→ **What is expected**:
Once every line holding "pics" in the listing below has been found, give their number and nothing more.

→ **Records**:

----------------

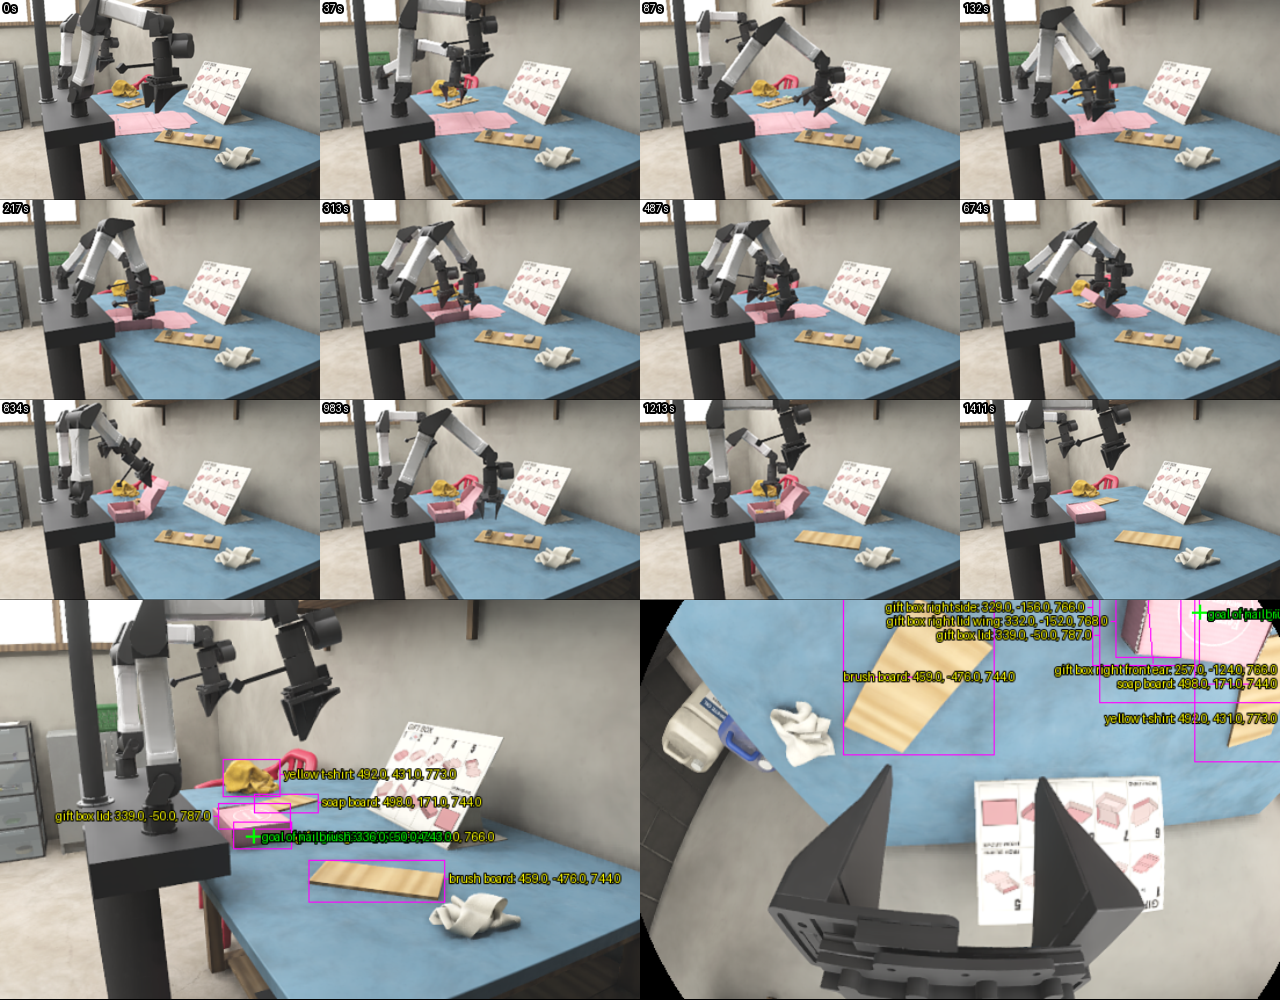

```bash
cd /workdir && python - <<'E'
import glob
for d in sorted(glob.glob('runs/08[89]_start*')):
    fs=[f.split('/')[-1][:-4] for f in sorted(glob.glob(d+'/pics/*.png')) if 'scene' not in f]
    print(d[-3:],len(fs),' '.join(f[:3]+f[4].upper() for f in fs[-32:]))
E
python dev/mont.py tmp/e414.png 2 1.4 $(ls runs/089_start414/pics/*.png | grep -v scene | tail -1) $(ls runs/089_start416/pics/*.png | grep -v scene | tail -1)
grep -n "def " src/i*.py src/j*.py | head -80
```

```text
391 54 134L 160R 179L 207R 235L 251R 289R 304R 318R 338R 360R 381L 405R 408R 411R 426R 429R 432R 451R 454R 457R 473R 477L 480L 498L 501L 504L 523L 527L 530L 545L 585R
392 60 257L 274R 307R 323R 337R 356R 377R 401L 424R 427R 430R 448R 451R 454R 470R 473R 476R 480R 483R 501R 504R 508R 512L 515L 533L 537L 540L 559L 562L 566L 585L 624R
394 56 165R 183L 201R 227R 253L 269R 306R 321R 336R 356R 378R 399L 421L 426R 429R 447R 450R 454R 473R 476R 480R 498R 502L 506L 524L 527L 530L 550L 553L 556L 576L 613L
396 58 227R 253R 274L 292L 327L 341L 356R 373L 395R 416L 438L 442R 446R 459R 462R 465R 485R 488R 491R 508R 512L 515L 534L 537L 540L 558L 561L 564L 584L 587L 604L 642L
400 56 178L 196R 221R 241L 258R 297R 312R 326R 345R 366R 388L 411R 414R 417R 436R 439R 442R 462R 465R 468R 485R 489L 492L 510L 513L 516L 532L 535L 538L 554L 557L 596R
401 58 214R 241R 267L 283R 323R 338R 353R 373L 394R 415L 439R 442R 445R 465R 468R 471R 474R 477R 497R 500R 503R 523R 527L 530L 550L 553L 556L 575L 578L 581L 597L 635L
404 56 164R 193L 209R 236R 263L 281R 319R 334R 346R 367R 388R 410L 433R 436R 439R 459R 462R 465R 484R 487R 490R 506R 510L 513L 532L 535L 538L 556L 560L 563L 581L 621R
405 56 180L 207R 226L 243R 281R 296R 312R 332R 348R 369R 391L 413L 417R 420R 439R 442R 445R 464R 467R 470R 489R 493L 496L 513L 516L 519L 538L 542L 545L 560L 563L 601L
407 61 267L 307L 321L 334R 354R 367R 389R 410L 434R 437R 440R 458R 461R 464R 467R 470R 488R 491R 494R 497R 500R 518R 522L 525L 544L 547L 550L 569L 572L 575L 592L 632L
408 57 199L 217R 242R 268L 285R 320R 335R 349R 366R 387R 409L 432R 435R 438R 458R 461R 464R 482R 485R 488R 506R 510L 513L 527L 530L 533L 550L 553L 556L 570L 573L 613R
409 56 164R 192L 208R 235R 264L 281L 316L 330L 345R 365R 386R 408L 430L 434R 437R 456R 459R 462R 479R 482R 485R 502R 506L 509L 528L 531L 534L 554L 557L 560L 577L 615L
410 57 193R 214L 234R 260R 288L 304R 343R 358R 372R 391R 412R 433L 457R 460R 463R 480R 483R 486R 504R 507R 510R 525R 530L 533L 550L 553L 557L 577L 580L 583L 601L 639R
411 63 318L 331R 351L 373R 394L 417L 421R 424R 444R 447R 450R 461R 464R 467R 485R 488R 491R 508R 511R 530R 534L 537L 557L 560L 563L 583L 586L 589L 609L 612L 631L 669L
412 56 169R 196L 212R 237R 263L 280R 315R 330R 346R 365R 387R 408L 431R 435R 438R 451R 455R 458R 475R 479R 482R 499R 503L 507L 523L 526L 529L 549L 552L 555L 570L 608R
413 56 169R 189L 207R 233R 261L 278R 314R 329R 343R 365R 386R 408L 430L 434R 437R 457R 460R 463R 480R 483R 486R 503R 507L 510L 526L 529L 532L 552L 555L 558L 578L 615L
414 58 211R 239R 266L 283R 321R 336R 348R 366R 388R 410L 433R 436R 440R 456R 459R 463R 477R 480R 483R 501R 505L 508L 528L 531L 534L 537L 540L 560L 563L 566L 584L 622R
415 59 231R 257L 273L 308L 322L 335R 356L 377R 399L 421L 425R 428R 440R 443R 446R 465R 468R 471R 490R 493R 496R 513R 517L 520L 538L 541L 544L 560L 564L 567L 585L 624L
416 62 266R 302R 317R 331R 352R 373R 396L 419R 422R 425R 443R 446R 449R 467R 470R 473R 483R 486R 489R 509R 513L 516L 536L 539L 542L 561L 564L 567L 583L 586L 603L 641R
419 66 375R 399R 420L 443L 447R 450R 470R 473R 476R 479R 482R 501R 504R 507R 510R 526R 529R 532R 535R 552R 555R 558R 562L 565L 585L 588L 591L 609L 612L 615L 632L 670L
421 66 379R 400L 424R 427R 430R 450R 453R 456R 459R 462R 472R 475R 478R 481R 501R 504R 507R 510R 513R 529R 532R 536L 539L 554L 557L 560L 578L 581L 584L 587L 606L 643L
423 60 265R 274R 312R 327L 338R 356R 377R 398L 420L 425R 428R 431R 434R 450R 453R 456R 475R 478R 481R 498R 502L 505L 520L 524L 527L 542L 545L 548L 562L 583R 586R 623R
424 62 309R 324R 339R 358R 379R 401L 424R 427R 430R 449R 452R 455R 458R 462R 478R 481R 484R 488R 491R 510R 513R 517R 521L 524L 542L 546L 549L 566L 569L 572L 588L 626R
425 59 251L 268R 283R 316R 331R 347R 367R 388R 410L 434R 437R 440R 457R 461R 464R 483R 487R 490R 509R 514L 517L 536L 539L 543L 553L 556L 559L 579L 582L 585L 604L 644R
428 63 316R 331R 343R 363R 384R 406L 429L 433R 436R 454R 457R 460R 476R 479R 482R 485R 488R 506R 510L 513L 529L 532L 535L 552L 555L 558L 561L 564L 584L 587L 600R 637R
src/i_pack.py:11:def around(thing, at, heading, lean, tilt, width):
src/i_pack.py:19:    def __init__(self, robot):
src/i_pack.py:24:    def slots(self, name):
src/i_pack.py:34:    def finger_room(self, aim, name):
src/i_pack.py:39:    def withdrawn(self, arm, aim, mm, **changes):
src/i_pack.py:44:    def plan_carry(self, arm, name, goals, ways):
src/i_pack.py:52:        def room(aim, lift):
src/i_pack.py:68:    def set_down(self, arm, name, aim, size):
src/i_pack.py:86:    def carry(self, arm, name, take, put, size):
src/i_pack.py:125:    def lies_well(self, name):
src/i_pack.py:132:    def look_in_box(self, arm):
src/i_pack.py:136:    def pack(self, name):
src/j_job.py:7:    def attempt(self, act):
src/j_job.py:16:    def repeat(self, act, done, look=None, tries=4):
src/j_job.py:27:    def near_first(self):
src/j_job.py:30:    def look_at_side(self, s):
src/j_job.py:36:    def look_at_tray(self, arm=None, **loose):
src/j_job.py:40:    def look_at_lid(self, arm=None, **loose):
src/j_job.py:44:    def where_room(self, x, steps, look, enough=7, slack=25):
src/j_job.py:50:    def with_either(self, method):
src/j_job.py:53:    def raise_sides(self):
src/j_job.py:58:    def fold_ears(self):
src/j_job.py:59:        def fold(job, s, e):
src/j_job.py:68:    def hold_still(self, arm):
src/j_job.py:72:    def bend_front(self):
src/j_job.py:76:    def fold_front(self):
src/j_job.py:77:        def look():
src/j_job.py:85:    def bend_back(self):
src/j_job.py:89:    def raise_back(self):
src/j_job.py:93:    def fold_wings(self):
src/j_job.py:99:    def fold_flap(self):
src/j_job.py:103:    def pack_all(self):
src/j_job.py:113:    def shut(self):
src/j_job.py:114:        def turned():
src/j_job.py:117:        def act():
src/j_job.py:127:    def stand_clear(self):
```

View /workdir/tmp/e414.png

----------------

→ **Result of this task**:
2